Thursday, April 8, 2010

Nobodies


Excerpts from Paul Farmer's Book "Pathologies of Power"

Nobodies

Fleas dream of buying themselves a dog, and nobodies dream of escaping poverty: that one magical day good luck will suddenly rain down on them - will rain down in buckets. But good luck doesn't rain down yesterday, today, tomorrow, or ever. Good luck doesn't even fall in a fine drizzle, no matter how hard the nobodies summon it, even if their left hand is tickling, or if they begin the new day with their right foot, or start the new year with a change of brooms.

The nobodies: nobody's children, owners of nothing. The nobodies: the no ones, the nobodies, running like rabbits, dying through life, screwed every which way.

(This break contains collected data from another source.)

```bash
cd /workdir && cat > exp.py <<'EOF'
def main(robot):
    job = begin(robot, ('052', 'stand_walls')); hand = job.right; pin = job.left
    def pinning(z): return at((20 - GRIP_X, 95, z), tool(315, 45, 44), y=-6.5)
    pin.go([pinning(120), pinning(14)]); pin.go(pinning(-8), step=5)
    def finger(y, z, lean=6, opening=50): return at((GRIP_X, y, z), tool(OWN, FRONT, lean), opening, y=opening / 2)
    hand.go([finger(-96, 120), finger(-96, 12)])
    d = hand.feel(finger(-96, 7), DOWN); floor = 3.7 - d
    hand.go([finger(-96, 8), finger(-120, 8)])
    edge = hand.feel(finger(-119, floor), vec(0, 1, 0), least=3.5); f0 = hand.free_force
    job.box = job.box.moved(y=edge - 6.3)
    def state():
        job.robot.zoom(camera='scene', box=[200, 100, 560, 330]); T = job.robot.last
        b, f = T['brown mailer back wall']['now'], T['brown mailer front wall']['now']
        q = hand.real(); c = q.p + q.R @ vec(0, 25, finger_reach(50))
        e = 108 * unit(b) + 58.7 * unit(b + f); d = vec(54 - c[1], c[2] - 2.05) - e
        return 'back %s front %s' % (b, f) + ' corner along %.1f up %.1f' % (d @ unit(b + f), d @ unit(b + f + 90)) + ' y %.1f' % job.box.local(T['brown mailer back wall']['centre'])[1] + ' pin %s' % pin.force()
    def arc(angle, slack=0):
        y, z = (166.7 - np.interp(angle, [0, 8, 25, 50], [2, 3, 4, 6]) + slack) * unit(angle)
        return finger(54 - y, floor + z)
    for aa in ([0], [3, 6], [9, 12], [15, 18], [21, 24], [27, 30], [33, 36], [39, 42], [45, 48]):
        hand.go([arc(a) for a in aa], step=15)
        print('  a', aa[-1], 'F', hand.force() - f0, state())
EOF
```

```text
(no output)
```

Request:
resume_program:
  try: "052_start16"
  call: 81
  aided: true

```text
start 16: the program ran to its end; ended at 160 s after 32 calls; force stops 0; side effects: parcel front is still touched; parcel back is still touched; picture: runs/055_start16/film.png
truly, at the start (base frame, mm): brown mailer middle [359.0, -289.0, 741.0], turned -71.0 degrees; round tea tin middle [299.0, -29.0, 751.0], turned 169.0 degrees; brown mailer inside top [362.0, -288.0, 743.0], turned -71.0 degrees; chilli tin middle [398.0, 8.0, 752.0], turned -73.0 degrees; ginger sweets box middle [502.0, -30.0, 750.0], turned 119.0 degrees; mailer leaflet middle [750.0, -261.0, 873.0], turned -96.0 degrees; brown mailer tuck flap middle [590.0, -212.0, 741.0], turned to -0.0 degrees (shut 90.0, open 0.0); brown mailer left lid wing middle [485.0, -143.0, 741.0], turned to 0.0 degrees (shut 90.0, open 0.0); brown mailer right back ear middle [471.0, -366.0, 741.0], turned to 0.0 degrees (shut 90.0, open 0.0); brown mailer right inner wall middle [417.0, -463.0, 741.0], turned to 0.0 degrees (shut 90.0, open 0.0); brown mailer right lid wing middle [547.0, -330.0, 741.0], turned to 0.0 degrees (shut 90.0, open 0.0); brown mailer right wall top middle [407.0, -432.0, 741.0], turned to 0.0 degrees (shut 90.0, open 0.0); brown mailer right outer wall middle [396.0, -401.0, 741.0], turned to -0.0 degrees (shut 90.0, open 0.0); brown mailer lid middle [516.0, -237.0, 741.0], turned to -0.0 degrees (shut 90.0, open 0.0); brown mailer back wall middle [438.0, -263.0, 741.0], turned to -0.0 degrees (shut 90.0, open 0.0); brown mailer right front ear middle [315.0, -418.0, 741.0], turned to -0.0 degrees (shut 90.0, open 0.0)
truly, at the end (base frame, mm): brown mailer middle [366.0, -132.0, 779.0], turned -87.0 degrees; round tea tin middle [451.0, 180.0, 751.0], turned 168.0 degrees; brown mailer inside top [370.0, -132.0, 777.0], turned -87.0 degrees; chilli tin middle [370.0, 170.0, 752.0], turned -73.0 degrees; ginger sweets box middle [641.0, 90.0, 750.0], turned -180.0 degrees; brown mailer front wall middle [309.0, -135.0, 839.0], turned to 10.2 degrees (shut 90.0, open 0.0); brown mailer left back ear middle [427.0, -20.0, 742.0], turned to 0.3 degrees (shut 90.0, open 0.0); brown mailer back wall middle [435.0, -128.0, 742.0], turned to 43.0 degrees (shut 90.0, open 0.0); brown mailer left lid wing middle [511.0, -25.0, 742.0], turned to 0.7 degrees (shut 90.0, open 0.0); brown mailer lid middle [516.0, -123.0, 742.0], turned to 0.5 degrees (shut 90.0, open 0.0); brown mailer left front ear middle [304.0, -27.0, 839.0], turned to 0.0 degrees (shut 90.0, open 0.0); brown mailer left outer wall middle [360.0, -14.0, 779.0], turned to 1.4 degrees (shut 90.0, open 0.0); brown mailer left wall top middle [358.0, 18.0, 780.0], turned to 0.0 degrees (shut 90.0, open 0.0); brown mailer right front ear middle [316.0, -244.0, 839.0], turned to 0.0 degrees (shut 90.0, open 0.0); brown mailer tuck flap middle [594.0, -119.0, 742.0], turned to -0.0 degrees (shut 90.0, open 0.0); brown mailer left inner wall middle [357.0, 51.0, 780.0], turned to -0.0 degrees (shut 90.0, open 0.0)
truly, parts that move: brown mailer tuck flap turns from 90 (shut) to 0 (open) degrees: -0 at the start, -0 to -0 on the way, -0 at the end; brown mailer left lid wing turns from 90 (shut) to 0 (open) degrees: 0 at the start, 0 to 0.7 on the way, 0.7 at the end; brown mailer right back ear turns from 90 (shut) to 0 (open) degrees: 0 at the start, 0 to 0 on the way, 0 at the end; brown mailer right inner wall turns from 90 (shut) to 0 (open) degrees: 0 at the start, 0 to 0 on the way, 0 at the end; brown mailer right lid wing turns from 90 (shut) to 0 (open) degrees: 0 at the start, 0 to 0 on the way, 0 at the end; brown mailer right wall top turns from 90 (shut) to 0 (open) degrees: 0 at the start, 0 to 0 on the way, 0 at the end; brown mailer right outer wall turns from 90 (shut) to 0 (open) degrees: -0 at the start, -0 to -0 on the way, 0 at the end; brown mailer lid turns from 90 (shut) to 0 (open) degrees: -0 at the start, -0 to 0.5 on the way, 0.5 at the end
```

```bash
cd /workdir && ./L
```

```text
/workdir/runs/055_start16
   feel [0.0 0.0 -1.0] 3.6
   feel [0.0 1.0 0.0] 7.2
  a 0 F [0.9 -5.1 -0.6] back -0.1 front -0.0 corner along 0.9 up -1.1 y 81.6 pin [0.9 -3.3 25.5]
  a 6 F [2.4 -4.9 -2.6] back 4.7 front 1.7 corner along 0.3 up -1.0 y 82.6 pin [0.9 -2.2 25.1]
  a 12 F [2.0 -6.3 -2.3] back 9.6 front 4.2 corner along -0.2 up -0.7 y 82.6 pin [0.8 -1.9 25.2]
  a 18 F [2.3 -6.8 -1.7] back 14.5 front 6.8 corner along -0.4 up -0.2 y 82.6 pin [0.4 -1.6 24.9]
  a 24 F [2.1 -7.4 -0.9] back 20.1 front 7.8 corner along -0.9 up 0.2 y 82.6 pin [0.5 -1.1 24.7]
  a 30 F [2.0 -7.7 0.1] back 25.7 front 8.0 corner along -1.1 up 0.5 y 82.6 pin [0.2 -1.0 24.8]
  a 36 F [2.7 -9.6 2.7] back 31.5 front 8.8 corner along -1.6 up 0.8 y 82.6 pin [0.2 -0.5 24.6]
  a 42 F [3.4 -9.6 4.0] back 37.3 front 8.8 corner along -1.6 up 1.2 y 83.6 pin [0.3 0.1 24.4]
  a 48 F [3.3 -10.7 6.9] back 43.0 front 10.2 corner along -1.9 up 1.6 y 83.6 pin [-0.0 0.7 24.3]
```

Who are not, but could be.
Who don't speak languages, but dialects.
Who don't have religions, but superstitions.
Who don't create art, but handicrafts.
Who don't have culture, but folklore.
Who are not human beings, but human resources.
Who do not have faces, but arms.
Who do not have names, but numbers.
Who do not appear in the history of the world, but in the police blotter of the local paper.
The nobodies, who are not worth the bullet that kills them.

-Eduardo Galeano

"The people in a number of the stories are of the kind that many writers have recently got in the habit of referring to as 'the little people'. I regard this phrase as patronizing and repulsive. There are no little people in this book. They are as big as you are, whoever you are."

-Joseph Mitchell

"The most basic right, the right to survive, is trampled in an age of great affluence."

-Paul Farmer

"When it is genuine, when it is born of the need to speak, no one can stop the human voice. When denied a mouth, it speaks with the hands or the eyes, or the pores, or anything at all. Because every single one of us has something to say to the others, something that sseserves to be celebrated or forgiven by others."